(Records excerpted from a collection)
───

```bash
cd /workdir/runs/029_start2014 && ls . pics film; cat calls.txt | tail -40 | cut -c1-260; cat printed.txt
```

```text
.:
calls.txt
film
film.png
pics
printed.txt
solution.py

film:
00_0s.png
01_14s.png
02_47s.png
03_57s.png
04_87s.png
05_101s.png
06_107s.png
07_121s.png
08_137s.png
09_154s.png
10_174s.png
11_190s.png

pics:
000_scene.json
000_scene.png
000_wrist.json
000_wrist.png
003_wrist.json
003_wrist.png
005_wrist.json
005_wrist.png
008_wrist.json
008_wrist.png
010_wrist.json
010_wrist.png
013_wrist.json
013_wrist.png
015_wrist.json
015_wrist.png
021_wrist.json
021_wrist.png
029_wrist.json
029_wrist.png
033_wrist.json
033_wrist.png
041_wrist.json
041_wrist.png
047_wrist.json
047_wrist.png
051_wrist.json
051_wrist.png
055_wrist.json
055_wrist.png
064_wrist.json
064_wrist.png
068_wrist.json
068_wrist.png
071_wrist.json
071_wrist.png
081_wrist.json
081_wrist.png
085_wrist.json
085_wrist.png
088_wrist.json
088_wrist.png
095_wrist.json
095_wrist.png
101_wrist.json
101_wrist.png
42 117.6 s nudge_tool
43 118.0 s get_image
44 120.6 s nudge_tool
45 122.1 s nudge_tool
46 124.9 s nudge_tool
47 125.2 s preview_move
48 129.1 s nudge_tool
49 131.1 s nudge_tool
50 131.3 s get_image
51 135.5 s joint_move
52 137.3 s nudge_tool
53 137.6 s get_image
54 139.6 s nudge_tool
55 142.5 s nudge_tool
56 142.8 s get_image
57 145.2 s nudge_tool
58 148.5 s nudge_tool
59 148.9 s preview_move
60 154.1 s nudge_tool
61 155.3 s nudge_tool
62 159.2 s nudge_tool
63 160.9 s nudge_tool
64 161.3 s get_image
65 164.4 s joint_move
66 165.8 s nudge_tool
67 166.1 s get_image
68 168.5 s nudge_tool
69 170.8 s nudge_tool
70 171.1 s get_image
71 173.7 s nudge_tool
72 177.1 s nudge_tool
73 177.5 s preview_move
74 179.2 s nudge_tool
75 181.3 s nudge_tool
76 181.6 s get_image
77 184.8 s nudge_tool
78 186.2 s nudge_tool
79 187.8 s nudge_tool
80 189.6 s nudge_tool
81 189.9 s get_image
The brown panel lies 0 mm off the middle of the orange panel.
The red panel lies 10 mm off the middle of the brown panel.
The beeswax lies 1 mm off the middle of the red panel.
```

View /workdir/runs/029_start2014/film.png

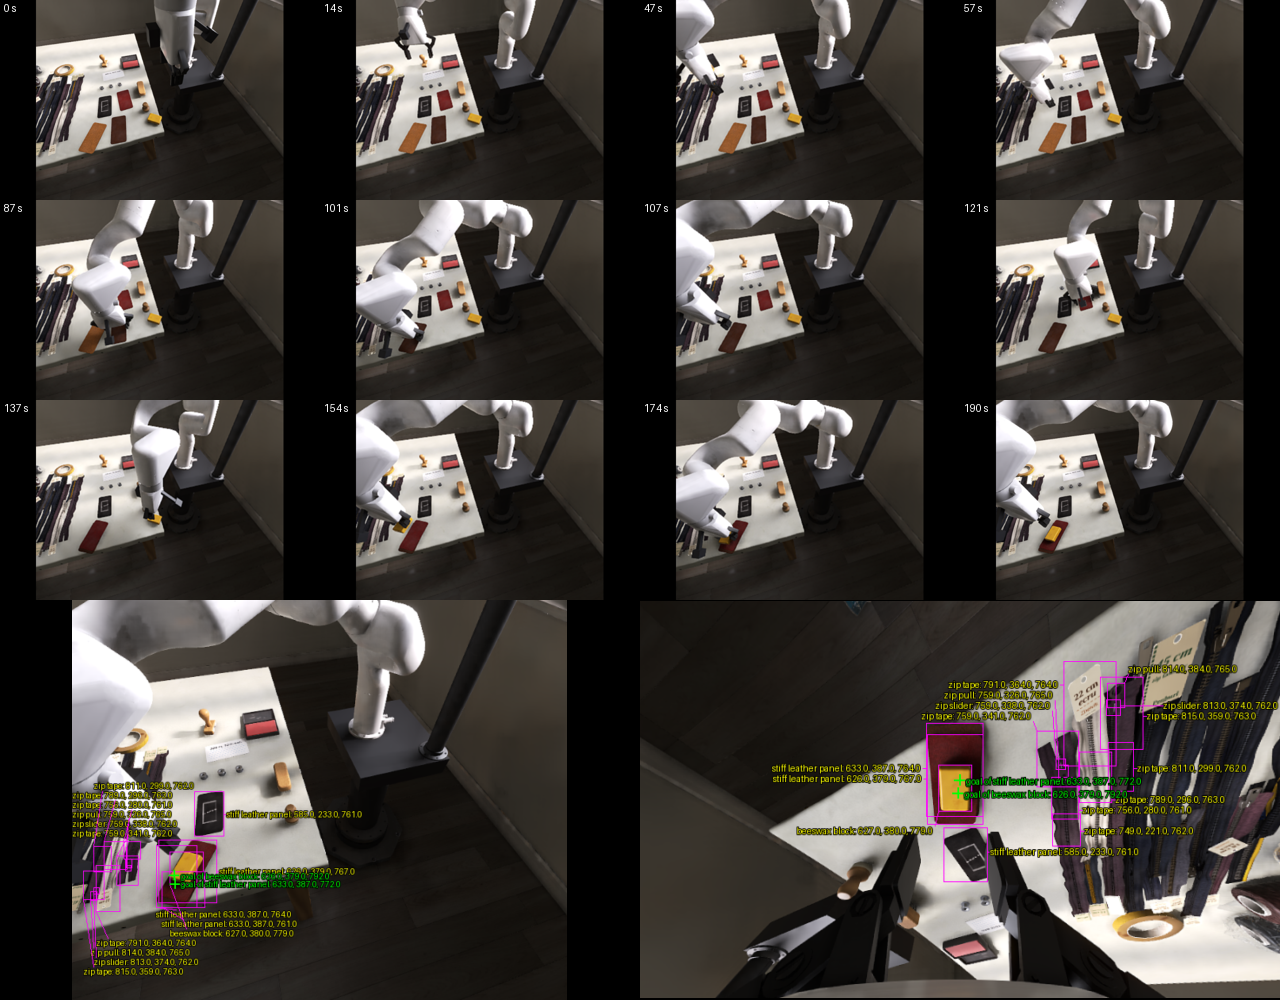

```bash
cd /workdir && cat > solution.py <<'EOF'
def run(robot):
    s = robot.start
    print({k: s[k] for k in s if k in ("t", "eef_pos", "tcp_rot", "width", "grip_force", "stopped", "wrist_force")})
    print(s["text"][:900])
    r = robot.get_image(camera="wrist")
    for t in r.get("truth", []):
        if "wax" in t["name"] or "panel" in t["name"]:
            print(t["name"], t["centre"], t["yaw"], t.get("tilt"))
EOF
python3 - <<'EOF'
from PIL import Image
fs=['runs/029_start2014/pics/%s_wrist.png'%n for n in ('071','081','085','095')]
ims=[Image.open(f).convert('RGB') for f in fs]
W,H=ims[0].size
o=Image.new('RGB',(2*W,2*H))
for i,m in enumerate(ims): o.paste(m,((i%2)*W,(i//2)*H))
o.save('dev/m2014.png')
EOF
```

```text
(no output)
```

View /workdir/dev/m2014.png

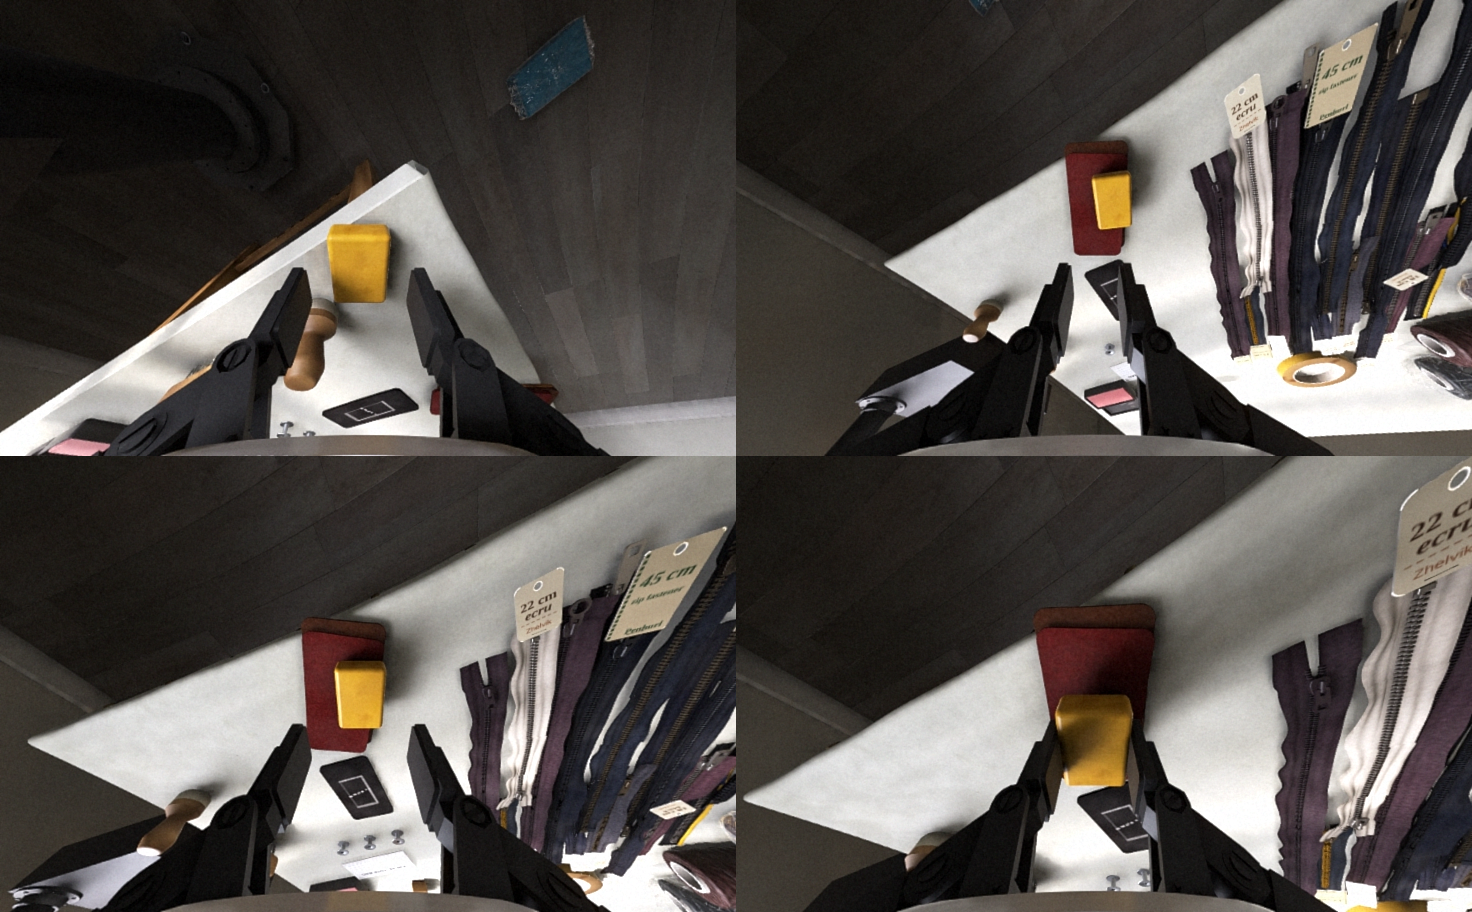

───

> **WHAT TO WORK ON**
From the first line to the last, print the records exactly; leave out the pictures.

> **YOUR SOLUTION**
```bash
cd /workdir/runs/029_start2014 && ls . pics film; cat calls.txt | tail -40 | cut -c1-260; cat printed.txt
```

```text
.:
calls.txt
film
film.png
pics
printed.txt
solution.py

film:
00_0s.png
01_14s.png
02_47s.png
03_57s.png
04_87s.png
05_101s.png
06_107s.png
07_121s.png
08_137s.png
09_154s.png
10_174s.png
11_190s.png

pics:
000_scene.json
000_scene.png
000_wrist.json
000_wrist.png
003_wrist.json
003_wrist.png
005_wrist.json
005_wrist.png
008_wrist.json
008_wrist.png
010_wrist.json
010_wrist.png
013_wrist.json
013_wrist.png
015_wrist.json
015_wrist.png
021_wrist.json
021_wrist.png
029_wrist.json
029_wrist.png
033_wrist.json
033_wrist.png
041_wrist.json
041_wrist.png
047_wrist.json
047_wrist.png
051_wrist.json
051_wrist.png
055_wrist.json
055_wrist.png
064_wrist.json
064_wrist.png
068_wrist.json
068_wrist.png
071_wrist.json
071_wrist.png
081_wrist.json
081_wrist.png
085_wrist.json
085_wrist.png
088_wrist.json
088_wrist.png
095_wrist.json
095_wrist.png
101_wrist.json
101_wrist.png
42 117.6 s nudge_tool
43 118.0 s get_image
44 120.6 s nudge_tool
45 122.1 s nudge_tool
46 124.9 s nudge_tool
47 125.2 s preview_move
48 129.1 s nudge_tool
49 131.1 s nudge_tool
50 131.3 s get_image
51 135.5 s joint_move
52 137.3 s nudge_tool
53 137.6 s get_image
54 139.6 s nudge_tool
55 142.5 s nudge_tool
56 142.8 s get_image
57 145.2 s nudge_tool
58 148.5 s nudge_tool
59 148.9 s preview_move
60 154.1 s nudge_tool
61 155.3 s nudge_tool
62 159.2 s nudge_tool
63 160.9 s nudge_tool
64 161.3 s get_image
65 164.4 s joint_move
66 165.8 s nudge_tool
67 166.1 s get_image
68 168.5 s nudge_tool
69 170.8 s nudge_tool
70 171.1 s get_image
71 173.7 s nudge_tool
72 177.1 s nudge_tool
73 177.5 s preview_move
74 179.2 s nudge_tool
75 181.3 s nudge_tool
76 181.6 s get_image
77 184.8 s nudge_tool
78 186.2 s nudge_tool
79 187.8 s nudge_tool
80 189.6 s nudge_tool
81 189.9 s get_image
The brown panel lies 0 mm off the middle of the orange panel.
The red panel lies 10 mm off the middle of the brown panel.
The beeswax lies 1 mm off the middle of the red panel.
```

View /workdir/runs/029_start2014/film.png


```bash
cd /workdir && cat > solution.py <<'EOF'
def run(robot):
    s = robot.start
    print({k: s[k] for k in s if k in ("t", "eef_pos", "tcp_rot", "width", "grip_force", "stopped", "wrist_force")})
    print(s["text"][:900])
    r = robot.get_image(camera="wrist")
    for t in r.get("truth", []):
        if "wax" in t["name"] or "panel" in t["name"]:
            print(t["name"], t["centre"], t["yaw"], t.get("tilt"))
EOF
python3 - <<'EOF'
from PIL import Image
fs=['runs/029_start2014/pics/%s_wrist.png'%n for n in ('071','081','085','095')]
ims=[Image.open(f).convert('RGB') for f in fs]
W,H=ims[0].size
o=Image.new('RGB',(2*W,2*H))
for i,m in enumerate(ims): o.paste(m,((i%2)*W,(i//2)*H))
o.save('dev/m2014.png')
EOF
```

```text
(no output)
```

View /workdir/dev/m2014.png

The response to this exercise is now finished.